Cuando él ponía sus pies desnudos encima de la mesa baja del saloncito, le entraba la risa a ella.
¡Relajaros!, - les decía-.
Como si sus pies entendieran, y se acurrucaba junto a él, cubierta con una mantita.
¡Que pies más raros tienes!
El dejaba que ella continuara riéndose de ellos, sin importarle, en realidad la razón de esa forma con ese defecto le venia de muy lejos, claro que él la recordaba sin que ella se diera cuenta.
Con el mismo temor de todas las mañanas subía por los peldaños fríos del esqueleto metálico, con osadía, esa que dan los veintipocos aparejada a la inconsciencia.Trepaba por el andamiaje, con desparpajo, a pesar de los continuos vaivenes que se producían en la débil estructura con su ascenso, intentando dejar el miedo en el suelo firme.
Dicen que así se combate el miedo, enfrentándolo a la valentía.
El lo dejaba al lado del señor Eustaquio, peón de toda la vida, viudo por más señas y ya mayor, que lo miraba, aleccionandole:
-cuando llegues arriba, dobla los dedos de los pies, ¡como un gorrión!, -entiendes- y se ajustaba la boina.
- ¡Los gorriones no se caen!, sentenciaba.
Cuando llegaba a lo mas alto del andamio, se asomaba para verle y doblaba los dedos a través de los patucos ya deformes, como le había dicho, como aferrándose con ellos a un hilo imaginario, mientras pisaba el tablón, un espacio de apenas veinte centímetros de madera aún resbaladiza por la helada de la noche invernal.
En ese momento el señor Eustaquio chiscaba un cigarro y llenaba los cubos de cemento, los enganchaba a la soga y vociferaba: ¡tira! y el los subía con esfuerzo haciendo malabares en el tablón, que cimbreaba con el peso.
A medida que la gruesa pared para jugar a la pelota fue ganando altura sus temores crecían, no por la distancia que lo separaba del suelo, sino por la precariedad que lo alejaba de él.
Una mañana, cuando ya estaban a punto de concluir la pared en forma de ele y a una altura de doce metros, un compañero retiro una de las tijeras que sujetaban el armazón, por error y por precario del contratista que no puso más medios para la obra, como se puso de manifiesto en el juicio posterior al accidente, y este se derrumbo como un castillo de naipes.
Solo escucho un estrépito de hierros, tablones y ladrillos que caían hacia un lado y hacia abajo.
Eustaquio le grito: ¡sujetate, chaval! -mientras se llevaba las manos a la cabeza en un gesto de impotencia-.

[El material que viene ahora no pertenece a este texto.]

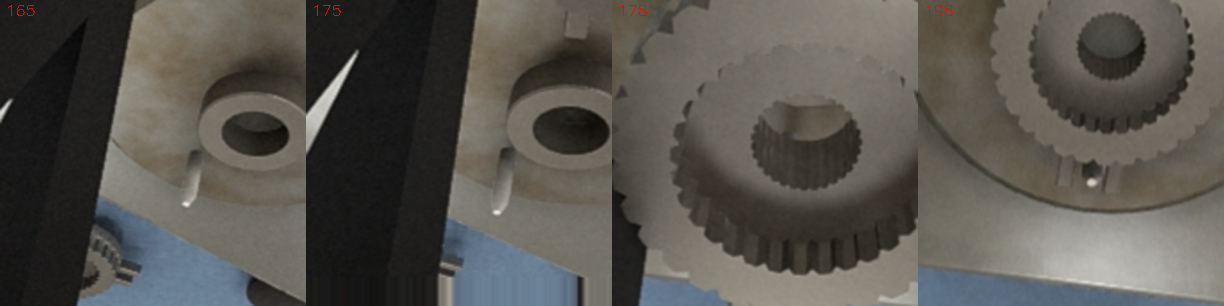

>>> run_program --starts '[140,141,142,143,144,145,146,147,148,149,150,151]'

¿Donde?, si todo se venia abajo.
El se quedo encima del tablón, de pies y sus dedos como garras sujetos al borde de la tabla.
¡Como los gorriones!
Todo se desmorono como fichas de domino, entre chirridos y golpes secos, en apenas unos segundos.
El aterrizo en el suelo, pegado al tablón, sobre una cresta de escombros, sin un rasguño.
Aquel día olvido el miedo a las alturas, en realidad quedo debajo de los escombros, lo extravió por un error y por un precario empresarial, como le gustaba recordarlo.
El, tiraba de la manta y se los cubría.
Sabes, -le decía, poniendo cara de recordar, " un día en la profundidad del invierno, finalmente aprendí que dentro de mí yace un verano invencible".
Los dedos de los pies, bueno, ¡esos aún siguen con el susto!.